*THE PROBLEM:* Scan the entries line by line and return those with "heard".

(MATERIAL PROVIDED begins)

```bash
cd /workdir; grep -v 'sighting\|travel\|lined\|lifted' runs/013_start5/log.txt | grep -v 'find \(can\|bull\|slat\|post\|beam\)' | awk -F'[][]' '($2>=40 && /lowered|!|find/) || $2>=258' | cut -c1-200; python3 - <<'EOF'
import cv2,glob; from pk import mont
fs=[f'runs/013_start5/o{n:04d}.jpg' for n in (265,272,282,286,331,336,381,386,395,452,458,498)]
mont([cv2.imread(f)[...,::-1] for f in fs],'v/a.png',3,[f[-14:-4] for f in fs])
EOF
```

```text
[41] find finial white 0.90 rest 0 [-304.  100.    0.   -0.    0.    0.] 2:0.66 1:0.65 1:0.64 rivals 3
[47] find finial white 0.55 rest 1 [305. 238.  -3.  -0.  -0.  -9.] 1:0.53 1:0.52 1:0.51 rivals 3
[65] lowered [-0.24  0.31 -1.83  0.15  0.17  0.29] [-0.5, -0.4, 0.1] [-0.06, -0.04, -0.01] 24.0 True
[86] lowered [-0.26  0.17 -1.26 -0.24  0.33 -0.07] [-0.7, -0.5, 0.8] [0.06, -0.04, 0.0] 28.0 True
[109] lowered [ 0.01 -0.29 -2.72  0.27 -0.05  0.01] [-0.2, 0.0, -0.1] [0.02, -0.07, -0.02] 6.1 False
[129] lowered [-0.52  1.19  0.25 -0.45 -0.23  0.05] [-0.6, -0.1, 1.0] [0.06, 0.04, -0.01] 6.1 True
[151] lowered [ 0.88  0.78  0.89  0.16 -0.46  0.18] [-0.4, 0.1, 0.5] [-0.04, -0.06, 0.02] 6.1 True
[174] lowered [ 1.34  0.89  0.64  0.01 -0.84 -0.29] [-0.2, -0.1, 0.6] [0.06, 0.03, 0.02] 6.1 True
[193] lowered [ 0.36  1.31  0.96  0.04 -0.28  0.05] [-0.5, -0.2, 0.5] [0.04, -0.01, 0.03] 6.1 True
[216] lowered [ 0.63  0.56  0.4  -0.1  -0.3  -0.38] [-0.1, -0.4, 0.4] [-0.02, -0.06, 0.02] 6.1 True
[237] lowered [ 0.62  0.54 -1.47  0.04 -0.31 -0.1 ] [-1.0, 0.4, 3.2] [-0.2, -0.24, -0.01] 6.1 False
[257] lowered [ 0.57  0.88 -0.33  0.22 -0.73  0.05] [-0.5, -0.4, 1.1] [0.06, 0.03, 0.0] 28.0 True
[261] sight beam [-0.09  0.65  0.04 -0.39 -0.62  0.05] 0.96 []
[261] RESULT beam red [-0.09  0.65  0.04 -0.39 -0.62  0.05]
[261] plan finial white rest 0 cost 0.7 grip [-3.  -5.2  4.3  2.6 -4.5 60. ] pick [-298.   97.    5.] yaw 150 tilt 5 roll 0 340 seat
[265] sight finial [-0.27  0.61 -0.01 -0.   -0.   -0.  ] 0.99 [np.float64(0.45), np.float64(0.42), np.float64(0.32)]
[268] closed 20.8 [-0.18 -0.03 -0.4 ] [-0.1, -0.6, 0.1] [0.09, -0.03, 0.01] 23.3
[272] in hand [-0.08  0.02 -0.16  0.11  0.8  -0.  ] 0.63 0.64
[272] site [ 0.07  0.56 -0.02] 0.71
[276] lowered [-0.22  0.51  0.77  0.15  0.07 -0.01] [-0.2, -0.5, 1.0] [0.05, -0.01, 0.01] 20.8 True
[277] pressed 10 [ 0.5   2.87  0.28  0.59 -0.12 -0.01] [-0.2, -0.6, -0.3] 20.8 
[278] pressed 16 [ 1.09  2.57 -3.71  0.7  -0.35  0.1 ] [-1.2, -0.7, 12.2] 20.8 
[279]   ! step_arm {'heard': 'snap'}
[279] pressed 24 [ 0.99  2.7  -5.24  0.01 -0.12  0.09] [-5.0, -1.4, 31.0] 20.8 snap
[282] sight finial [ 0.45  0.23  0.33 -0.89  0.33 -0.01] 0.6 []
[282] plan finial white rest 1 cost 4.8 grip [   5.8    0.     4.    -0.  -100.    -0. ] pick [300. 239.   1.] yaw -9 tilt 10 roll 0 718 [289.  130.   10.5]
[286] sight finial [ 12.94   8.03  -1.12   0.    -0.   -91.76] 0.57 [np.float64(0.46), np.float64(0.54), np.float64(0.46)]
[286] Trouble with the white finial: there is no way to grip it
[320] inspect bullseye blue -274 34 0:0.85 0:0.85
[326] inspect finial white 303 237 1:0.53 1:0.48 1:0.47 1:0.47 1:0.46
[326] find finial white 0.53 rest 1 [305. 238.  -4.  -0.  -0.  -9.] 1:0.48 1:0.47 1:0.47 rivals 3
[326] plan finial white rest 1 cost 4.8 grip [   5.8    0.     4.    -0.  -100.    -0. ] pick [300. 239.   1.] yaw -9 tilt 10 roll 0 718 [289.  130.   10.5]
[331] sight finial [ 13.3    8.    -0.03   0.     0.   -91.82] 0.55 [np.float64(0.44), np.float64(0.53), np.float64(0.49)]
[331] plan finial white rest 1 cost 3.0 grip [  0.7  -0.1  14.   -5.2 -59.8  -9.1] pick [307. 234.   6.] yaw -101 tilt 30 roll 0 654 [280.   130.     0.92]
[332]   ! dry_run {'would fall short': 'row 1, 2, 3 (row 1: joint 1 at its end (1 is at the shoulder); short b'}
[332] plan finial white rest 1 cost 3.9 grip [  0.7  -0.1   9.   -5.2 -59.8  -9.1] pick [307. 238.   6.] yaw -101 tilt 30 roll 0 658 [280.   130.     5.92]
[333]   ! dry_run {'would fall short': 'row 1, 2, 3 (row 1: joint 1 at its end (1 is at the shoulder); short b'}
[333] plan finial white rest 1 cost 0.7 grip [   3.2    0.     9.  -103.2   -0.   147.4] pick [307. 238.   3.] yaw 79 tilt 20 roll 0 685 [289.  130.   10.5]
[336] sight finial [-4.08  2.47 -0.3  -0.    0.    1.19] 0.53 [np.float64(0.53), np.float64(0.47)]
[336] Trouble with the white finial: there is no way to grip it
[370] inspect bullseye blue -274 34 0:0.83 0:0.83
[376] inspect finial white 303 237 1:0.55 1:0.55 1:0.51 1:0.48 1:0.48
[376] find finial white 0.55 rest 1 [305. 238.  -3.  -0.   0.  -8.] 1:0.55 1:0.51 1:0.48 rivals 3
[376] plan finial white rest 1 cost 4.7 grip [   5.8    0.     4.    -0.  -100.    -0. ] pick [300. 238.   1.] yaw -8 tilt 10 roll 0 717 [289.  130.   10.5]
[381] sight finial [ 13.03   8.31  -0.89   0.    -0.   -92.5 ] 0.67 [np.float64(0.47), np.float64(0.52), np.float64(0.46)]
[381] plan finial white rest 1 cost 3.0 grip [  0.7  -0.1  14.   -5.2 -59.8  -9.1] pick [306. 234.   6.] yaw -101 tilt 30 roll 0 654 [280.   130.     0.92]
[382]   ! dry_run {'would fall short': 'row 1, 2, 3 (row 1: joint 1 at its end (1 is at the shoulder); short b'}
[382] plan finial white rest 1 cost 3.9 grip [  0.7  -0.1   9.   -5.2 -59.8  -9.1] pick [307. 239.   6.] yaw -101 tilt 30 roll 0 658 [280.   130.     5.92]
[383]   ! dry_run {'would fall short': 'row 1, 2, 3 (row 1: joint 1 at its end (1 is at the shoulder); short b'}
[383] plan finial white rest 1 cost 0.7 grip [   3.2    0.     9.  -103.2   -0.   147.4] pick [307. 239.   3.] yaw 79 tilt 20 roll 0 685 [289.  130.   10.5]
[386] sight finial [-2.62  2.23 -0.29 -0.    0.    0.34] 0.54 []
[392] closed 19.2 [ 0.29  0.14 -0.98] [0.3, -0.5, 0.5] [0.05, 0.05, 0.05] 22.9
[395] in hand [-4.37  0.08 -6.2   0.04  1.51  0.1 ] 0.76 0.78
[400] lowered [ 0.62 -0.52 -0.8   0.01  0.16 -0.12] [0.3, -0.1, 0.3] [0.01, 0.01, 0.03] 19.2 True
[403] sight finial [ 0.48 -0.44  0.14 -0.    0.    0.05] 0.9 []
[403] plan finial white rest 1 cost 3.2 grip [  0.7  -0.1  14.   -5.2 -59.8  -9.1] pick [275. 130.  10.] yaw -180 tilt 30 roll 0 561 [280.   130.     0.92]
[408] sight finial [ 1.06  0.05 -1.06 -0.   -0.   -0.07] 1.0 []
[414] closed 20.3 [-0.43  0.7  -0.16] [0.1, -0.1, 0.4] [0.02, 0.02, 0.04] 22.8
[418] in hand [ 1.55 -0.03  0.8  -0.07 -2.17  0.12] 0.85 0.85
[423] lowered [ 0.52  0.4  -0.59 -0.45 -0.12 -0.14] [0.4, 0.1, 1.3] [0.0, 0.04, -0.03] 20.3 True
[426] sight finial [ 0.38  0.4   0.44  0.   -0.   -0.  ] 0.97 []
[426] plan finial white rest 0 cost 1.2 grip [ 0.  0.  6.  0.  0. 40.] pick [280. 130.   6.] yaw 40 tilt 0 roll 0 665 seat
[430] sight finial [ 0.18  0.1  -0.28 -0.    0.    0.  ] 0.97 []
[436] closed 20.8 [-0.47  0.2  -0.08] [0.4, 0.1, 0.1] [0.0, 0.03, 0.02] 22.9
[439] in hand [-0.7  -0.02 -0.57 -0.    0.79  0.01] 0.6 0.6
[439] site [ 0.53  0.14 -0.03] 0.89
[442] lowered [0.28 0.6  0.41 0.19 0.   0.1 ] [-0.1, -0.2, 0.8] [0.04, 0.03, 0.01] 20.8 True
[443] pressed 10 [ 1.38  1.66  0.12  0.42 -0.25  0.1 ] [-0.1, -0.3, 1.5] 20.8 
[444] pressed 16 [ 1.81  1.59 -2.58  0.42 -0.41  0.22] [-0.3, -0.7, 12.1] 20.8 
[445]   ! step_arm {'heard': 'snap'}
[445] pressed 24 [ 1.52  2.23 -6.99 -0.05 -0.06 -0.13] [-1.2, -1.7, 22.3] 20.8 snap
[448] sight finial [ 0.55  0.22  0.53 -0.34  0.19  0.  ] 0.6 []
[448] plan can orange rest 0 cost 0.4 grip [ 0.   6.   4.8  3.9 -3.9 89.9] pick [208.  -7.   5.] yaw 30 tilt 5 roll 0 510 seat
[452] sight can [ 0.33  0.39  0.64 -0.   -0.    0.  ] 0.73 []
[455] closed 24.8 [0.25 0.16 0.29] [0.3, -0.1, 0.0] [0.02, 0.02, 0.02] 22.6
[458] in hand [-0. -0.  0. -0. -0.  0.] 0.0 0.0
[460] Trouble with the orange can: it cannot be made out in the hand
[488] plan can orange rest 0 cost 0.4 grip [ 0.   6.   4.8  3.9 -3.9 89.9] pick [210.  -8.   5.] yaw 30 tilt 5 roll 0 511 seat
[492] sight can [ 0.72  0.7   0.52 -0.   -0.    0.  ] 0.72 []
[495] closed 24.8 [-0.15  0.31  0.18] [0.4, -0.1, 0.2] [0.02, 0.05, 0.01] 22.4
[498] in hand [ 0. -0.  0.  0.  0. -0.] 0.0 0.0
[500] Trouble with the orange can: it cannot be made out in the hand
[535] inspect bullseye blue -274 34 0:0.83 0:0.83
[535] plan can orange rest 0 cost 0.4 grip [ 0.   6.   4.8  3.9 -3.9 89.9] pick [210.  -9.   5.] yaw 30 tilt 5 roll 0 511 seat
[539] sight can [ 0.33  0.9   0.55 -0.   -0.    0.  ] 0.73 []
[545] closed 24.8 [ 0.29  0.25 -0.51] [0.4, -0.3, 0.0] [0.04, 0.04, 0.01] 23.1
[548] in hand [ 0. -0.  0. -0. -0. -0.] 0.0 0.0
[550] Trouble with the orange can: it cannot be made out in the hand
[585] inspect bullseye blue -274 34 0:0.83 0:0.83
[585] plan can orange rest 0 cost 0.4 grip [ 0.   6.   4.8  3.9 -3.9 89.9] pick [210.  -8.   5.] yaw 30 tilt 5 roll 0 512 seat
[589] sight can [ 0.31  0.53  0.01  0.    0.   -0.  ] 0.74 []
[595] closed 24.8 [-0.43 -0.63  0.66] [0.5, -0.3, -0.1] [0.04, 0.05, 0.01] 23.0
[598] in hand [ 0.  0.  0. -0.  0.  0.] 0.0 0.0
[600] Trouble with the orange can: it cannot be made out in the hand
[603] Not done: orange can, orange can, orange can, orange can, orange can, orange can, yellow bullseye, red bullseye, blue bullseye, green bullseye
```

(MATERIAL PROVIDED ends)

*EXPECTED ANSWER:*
[279]   ! step_arm {'heard': 'snap'}
[445]   ! step_arm {'heard': 'snap'}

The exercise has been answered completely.